Actualmente, me encuentro realizando mi experiencia de voluntariado misionero en la comunidad salesiana de San Lorenzo, en la selva del Perú. Esta misión se caracteriza por atender a siete etnias amazónicas que habitan a lo largo de los ríos Marañón, Pastaza, Morona y sus afluentes. En este tiempo he colaborado en la animación pastoral del Movimiento Juvenil Salesiano (MJS), la catequesis, los oratorios y el Centro Juvenil. Durante estos meses, he tratado de aportar, principalmente, desde el acompañamiento cercano a los jóvenes que asisten a los diferentes ambientes de la misión.

La verdad, este tiempo quizá no ha sido una experiencia de mucha itinerancia como pensaba, o como hubiera querido vivir en un inicio. Sin embargo, siento que, en este tiempo, la misión me ha exigido poner de verdad lo que soy.

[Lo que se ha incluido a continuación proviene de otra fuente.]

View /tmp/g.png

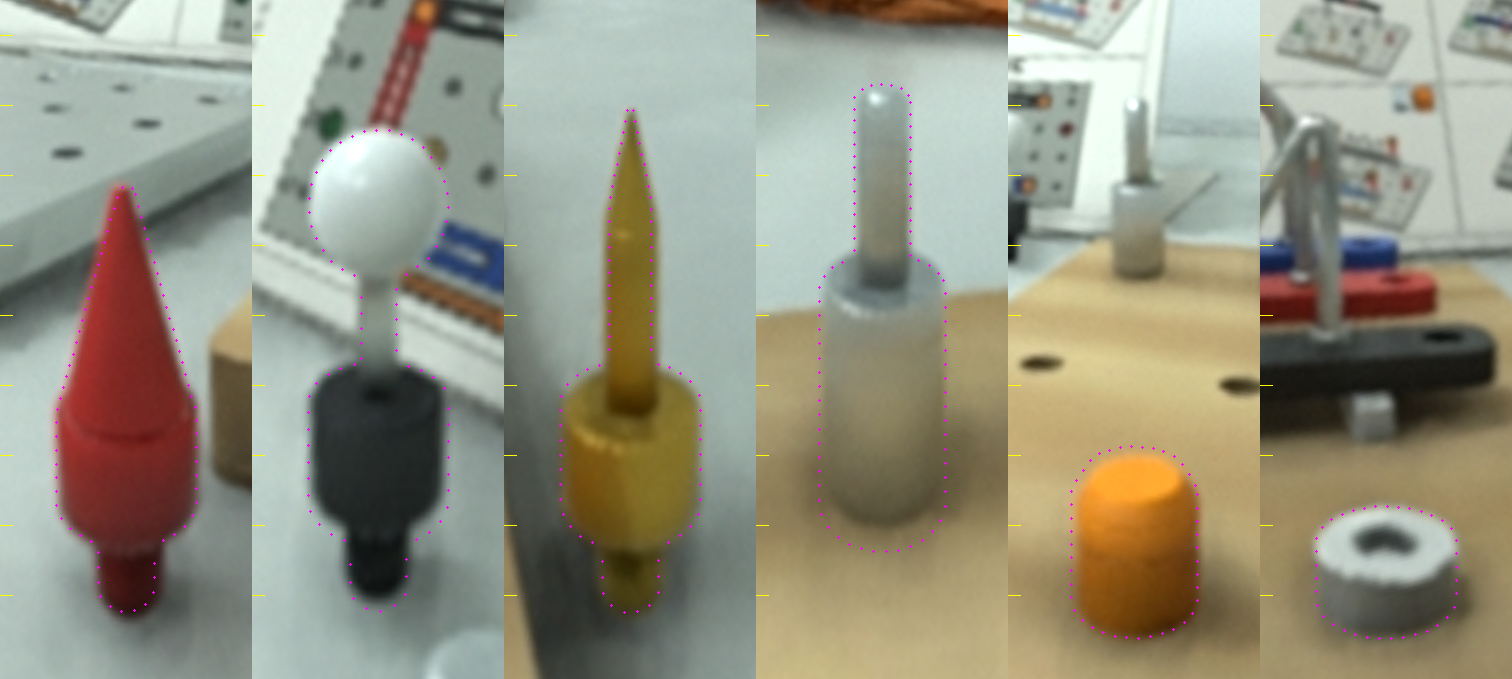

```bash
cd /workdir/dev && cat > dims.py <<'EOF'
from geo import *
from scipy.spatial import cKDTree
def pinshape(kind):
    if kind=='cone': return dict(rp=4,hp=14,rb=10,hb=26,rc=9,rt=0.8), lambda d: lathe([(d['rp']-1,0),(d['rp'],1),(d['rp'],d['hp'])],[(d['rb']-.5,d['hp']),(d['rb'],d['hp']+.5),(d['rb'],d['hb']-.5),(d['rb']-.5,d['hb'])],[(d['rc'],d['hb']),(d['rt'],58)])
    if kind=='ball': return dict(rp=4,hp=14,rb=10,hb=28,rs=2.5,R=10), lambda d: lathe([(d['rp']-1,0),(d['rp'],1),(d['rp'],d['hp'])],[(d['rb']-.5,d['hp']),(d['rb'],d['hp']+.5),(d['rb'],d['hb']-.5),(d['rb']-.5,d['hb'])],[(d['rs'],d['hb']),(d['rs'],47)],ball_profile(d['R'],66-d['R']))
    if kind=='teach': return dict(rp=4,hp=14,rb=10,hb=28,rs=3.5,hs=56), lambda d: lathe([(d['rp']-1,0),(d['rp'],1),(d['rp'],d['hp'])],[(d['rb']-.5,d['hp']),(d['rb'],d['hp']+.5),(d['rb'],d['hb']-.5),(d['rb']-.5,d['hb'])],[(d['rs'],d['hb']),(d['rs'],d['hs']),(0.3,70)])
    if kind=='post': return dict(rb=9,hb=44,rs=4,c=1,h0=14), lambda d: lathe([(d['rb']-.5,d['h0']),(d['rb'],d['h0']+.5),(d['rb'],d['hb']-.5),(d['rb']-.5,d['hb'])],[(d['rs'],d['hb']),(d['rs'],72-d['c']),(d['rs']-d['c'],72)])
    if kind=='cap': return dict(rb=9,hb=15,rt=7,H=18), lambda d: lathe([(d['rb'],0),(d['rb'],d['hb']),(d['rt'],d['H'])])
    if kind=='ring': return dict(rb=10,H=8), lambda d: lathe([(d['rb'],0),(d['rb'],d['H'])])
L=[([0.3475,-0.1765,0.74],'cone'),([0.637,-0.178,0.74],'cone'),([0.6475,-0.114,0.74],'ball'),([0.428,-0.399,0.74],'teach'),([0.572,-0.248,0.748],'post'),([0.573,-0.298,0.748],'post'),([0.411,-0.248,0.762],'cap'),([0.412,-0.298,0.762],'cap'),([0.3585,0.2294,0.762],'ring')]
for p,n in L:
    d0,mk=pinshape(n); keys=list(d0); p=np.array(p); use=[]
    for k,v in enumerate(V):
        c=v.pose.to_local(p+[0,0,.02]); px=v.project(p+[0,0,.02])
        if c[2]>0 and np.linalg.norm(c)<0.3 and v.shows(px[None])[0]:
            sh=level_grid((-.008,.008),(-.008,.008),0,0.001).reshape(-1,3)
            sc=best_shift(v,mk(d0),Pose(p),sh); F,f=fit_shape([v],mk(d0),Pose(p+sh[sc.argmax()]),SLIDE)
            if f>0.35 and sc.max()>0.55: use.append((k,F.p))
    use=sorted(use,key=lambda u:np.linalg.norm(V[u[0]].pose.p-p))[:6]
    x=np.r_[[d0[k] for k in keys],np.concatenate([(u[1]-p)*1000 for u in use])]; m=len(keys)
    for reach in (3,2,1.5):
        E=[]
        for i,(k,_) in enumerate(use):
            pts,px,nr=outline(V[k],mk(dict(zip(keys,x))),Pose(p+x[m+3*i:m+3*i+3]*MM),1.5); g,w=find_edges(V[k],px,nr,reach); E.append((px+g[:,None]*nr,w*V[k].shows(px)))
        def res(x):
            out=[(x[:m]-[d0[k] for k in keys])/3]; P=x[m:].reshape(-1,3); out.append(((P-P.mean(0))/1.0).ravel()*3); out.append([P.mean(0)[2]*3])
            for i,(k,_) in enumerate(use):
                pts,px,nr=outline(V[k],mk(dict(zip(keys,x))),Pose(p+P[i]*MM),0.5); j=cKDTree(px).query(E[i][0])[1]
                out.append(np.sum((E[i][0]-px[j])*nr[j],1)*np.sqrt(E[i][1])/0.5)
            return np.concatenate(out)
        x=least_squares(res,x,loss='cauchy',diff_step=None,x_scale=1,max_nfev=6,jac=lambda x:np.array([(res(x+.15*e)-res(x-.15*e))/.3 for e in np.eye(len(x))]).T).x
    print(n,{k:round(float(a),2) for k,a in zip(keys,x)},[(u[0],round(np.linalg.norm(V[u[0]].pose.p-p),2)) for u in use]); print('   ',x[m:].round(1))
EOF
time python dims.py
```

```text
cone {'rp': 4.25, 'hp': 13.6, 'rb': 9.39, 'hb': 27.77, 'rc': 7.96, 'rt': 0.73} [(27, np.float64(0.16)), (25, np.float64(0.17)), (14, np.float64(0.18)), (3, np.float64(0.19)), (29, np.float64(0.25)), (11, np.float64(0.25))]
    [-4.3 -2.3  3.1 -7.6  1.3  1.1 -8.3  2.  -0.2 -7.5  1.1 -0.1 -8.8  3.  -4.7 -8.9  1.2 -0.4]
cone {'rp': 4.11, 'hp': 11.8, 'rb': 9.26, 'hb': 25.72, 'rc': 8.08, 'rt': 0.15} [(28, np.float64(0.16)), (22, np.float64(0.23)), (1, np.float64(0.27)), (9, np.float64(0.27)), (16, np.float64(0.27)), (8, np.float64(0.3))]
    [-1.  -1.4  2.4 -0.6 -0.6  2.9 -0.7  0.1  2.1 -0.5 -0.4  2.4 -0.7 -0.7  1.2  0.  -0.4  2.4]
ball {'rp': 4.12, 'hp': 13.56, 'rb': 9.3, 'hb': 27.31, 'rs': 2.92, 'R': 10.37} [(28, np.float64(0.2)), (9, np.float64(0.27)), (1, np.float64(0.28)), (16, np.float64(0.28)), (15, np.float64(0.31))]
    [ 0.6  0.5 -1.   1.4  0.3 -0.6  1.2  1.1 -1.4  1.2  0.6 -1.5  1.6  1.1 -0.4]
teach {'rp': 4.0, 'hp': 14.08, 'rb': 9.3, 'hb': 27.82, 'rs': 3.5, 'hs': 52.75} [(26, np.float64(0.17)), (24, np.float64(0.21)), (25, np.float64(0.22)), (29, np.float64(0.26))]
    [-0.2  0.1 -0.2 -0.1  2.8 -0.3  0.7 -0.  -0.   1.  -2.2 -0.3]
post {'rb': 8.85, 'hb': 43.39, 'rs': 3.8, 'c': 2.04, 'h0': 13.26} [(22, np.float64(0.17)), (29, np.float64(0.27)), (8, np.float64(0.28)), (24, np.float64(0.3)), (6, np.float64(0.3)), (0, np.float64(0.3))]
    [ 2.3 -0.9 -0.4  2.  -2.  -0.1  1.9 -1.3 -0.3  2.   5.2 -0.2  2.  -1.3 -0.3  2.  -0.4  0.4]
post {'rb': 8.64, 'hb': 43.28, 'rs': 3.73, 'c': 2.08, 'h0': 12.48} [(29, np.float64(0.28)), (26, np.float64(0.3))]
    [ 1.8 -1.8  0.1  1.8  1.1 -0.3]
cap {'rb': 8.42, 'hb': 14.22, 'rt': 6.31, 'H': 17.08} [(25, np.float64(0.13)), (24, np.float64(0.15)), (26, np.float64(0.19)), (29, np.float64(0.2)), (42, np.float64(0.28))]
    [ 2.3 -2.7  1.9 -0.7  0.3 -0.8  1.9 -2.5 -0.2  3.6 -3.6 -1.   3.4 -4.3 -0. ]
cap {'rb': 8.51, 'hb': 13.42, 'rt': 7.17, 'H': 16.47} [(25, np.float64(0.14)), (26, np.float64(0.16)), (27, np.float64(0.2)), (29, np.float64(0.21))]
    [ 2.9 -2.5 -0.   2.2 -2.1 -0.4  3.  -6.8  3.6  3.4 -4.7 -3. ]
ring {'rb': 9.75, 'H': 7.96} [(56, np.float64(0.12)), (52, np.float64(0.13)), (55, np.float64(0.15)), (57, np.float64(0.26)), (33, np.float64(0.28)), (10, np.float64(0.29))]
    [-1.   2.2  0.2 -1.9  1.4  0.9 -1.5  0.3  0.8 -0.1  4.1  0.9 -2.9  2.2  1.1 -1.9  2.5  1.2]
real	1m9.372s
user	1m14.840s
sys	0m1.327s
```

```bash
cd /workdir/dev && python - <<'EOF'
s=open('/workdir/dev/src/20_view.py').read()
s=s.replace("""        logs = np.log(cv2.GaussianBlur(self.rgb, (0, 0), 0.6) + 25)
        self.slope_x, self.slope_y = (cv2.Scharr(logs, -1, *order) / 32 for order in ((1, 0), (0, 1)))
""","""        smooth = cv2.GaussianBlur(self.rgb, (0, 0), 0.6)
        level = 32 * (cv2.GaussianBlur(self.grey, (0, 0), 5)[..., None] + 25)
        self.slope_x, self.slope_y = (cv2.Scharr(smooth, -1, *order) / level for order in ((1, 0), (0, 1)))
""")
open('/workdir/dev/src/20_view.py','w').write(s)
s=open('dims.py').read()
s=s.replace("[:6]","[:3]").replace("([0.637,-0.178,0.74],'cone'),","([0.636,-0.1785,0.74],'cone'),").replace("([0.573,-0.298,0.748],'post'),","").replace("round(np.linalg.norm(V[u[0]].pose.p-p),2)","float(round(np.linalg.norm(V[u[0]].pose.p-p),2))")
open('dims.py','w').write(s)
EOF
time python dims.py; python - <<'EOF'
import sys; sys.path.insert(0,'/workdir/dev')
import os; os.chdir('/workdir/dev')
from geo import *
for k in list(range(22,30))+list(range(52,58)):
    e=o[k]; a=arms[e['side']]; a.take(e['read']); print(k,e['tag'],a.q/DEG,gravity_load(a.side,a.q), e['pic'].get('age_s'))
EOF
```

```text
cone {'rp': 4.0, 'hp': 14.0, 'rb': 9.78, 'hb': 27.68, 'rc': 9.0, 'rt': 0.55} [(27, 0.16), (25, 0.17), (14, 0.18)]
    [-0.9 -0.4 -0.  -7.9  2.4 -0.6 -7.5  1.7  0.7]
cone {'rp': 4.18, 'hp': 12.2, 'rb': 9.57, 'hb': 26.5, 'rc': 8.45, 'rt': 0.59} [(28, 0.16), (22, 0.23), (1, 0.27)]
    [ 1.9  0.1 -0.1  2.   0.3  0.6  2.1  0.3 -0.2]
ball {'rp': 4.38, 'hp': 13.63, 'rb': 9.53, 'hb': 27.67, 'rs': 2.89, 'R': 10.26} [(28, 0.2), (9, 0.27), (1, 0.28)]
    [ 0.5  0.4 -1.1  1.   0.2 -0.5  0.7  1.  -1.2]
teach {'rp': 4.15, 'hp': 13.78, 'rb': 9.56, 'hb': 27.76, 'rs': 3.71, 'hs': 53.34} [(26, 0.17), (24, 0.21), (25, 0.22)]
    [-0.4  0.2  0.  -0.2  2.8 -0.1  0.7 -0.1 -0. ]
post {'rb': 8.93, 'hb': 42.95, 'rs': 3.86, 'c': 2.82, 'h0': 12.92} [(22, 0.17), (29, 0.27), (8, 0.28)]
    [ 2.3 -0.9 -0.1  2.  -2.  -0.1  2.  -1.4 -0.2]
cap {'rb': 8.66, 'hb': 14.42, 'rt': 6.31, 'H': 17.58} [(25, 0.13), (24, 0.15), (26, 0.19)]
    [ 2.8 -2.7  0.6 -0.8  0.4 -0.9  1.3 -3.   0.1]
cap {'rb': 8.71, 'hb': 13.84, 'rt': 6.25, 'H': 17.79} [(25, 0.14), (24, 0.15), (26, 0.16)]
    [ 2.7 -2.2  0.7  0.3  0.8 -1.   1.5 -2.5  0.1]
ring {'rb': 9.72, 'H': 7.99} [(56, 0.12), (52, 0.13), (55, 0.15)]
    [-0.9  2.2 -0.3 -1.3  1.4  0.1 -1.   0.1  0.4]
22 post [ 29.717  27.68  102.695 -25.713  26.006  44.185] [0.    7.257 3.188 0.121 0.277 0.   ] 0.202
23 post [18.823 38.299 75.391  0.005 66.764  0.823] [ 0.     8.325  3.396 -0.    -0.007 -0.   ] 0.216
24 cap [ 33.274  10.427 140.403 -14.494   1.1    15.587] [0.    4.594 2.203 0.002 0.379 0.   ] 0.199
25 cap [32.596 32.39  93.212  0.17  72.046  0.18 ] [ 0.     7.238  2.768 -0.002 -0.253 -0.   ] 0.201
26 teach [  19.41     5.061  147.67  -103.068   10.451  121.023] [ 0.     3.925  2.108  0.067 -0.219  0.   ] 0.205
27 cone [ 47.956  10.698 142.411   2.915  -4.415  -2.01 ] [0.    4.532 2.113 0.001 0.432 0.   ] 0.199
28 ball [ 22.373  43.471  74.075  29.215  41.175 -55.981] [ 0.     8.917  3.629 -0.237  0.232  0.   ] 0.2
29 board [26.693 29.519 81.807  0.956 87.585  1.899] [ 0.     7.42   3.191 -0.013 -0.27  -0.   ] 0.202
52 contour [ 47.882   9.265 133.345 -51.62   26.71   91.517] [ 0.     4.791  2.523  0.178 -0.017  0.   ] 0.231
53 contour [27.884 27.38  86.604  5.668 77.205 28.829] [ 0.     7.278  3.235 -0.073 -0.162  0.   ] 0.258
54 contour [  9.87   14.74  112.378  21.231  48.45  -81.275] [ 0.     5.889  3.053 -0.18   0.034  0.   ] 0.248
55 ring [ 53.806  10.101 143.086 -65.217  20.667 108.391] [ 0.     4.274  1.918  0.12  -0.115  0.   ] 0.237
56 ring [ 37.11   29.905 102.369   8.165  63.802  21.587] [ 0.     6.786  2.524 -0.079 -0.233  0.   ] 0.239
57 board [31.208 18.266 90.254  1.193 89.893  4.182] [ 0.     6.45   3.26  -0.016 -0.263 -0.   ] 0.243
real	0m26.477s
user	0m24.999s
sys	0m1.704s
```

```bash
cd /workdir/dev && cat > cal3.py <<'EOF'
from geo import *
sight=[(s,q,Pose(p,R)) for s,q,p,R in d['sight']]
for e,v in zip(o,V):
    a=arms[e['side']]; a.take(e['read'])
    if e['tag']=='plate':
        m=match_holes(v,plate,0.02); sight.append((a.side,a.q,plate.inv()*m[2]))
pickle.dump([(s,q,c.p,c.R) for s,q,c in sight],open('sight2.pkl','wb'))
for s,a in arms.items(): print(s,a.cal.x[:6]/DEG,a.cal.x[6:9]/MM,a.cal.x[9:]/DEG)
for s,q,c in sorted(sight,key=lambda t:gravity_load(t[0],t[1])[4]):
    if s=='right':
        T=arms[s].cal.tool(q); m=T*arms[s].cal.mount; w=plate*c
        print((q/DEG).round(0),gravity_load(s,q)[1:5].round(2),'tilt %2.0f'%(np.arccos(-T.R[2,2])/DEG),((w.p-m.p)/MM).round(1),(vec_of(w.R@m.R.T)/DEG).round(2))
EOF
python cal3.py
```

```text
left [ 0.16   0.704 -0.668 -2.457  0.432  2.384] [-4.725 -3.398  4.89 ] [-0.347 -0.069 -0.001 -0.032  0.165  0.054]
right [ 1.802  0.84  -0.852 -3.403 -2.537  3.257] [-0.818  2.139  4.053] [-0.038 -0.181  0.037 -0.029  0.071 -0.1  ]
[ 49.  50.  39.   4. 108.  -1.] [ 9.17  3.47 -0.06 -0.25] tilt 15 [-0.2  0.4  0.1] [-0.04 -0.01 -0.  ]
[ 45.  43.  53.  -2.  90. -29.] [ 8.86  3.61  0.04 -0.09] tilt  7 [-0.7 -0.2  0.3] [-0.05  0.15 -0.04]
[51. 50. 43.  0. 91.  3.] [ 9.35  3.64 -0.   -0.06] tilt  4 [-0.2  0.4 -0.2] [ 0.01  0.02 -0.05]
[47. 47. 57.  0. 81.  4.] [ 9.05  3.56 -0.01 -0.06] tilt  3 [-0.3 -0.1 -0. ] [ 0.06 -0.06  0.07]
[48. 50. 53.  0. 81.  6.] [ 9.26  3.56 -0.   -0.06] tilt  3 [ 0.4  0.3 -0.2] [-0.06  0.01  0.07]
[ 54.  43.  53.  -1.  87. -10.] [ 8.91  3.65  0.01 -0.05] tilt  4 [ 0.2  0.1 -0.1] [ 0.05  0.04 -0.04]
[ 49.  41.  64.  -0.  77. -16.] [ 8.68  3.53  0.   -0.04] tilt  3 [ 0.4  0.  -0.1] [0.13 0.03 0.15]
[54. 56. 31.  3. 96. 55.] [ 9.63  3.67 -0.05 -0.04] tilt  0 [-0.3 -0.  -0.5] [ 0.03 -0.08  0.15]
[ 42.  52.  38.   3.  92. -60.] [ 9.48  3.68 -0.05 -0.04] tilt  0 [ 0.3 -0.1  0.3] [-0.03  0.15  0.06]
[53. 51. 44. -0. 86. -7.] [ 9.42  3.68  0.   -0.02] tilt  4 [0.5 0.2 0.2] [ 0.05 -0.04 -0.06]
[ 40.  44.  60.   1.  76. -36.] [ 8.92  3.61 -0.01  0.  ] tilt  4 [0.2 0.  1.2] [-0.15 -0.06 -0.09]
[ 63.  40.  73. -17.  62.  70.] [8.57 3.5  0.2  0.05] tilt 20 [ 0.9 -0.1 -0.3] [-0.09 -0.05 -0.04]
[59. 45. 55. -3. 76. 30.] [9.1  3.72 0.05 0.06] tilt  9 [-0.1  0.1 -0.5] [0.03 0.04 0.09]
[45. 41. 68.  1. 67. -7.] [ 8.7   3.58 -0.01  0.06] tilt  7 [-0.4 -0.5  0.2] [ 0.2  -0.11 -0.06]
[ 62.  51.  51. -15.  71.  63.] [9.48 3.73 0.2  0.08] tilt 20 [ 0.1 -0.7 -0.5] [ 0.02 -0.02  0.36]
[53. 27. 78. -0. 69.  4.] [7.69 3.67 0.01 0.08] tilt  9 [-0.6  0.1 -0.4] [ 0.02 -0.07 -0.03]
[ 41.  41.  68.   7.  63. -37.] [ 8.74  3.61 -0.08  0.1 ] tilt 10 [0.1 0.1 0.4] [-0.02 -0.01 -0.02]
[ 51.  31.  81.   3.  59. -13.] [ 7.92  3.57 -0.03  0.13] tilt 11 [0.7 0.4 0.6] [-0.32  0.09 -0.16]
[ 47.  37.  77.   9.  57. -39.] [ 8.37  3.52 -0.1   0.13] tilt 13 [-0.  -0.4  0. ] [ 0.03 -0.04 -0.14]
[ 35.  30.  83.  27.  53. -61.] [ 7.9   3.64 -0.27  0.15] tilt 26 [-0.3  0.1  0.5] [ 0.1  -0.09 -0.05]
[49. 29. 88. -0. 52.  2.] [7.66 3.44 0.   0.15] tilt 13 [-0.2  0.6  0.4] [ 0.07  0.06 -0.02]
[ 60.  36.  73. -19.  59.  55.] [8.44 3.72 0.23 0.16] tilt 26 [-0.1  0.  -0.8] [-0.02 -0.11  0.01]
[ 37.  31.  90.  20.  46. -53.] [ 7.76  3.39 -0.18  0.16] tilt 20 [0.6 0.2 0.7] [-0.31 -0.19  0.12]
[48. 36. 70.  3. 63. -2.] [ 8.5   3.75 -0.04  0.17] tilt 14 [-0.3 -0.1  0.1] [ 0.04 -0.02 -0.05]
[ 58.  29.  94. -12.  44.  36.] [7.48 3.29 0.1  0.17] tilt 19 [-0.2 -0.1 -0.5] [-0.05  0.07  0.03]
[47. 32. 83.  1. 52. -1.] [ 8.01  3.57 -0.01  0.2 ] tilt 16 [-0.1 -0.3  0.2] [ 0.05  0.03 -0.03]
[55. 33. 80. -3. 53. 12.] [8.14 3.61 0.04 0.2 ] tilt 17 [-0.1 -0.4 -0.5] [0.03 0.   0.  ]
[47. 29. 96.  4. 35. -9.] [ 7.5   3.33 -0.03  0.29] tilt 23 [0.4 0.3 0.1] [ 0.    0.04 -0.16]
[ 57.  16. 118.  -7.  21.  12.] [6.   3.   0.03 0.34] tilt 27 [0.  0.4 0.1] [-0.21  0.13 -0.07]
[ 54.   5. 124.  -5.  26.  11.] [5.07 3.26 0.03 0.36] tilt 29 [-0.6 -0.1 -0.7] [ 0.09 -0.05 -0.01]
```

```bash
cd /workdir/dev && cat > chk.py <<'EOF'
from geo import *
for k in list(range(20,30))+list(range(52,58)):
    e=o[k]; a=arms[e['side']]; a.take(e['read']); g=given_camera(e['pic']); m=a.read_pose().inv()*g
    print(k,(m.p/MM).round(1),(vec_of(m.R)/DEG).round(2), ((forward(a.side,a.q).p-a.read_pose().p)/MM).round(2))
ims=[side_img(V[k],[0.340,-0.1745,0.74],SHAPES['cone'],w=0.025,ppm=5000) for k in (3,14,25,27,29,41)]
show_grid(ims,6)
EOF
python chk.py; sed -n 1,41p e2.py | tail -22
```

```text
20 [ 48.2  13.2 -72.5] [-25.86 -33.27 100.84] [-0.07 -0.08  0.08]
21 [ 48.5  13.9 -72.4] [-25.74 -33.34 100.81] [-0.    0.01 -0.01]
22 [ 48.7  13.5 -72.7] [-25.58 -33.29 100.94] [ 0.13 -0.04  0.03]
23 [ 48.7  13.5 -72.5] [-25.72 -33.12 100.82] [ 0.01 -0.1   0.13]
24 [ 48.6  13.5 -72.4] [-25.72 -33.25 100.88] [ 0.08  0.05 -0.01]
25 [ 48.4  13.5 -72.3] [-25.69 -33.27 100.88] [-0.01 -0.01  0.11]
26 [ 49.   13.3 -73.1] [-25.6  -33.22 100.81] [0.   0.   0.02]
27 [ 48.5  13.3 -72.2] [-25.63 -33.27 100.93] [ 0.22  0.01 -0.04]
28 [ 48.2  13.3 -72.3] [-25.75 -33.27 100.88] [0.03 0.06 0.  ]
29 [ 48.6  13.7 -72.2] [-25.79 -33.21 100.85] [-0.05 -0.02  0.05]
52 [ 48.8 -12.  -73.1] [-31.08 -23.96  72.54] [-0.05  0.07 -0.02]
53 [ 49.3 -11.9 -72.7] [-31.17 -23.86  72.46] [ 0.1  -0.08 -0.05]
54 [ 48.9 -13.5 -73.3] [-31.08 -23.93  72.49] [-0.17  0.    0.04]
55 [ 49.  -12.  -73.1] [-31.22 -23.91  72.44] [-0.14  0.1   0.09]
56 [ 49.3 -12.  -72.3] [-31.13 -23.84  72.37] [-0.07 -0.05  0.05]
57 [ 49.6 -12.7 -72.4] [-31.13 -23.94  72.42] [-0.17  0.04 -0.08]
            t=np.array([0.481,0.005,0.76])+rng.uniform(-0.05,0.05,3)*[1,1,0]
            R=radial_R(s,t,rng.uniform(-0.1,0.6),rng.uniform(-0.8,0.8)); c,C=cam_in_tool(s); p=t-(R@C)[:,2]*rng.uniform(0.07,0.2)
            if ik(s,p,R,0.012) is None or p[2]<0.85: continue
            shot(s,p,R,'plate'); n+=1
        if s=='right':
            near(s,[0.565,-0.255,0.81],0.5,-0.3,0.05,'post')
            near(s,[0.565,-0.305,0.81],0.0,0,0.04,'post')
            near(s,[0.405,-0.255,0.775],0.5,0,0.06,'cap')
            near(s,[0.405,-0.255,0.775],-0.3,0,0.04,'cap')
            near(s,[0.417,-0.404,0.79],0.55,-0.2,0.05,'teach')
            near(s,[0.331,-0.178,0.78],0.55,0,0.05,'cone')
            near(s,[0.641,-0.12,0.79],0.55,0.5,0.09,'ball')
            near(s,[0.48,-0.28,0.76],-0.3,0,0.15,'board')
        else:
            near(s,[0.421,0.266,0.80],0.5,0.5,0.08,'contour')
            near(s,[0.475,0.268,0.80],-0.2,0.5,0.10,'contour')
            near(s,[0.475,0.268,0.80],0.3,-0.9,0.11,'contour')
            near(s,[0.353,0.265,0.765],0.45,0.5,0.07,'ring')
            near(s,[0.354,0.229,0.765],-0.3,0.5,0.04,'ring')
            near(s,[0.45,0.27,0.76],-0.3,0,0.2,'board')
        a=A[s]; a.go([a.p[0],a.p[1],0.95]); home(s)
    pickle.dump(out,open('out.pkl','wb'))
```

Ha sido un espacio para entregar mis dones al servicio de la comunidad, poniendo mis capacidades para organizar, coordinar, acompañar y enseñar. Considero que este año, el Señor me ha pedido no tener miedo de mostrar lo que tengo y puedo hacer, de entregar todo lo bueno que soy a la misión y, al mismo tiempo, de aprender nuevas habilidades que antes no tenía.

Pero, si algo ha marcado profundamente este camino, han sido los aprendizajes que he recibido de los mismos jóvenes con quienes comparto mi día a día. De ellos he aprendido a mirar el futuro con esperanza y, al mismo tiempo, a vivir el presente, caminando con ellos en su realidad concreta. Ellos me han enseñado a ser un acompañante cercano, abierto a sus historias, dispuesto a compartir sus alegrías y sus tristezas. También he descubierto que los jóvenes buscan en nosotros un signo creíble del amor de Dios; buscan ser escuchados antes que juzgados, buscan ser acompañados. Todo esto me ha llevado a agradecer a Dios por permitirme vivir esta experiencia misionera, y también a cada uno de ellos, porque me han permitido vivirla a su lado y descubrir, en sus vidas, el verdadero sentido de la misión.

Ahora que siento que el final de esta experiencia está casi a la vuelta de la esquina, lo único que le pido a Dios es que me permita seguir siendo un testigo coherente y creíble de Él ante los muchachos. Le pido que este voluntariado continúe siendo, con sus días buenos y sus días difíciles, una verdadera experiencia de Dios en mi vida.

Por todo ello, hoy puedo decir que no solo ha valido la pena decir «sí» al voluntariado internacional, sino que está valiendo la vida compartir esta etapa con ellos, porque me han hecho sentir querido y acogido en medio de la comunidad. Esta experiencia vale totalmente la pena porque uno deja atrás sus comodidades para incomodarse y salir en busca de Dios, que nos espera en los muchachos. Vale cada momento porque aquí uno aprende a hacer que la vida se haga vida entregándose sin medida.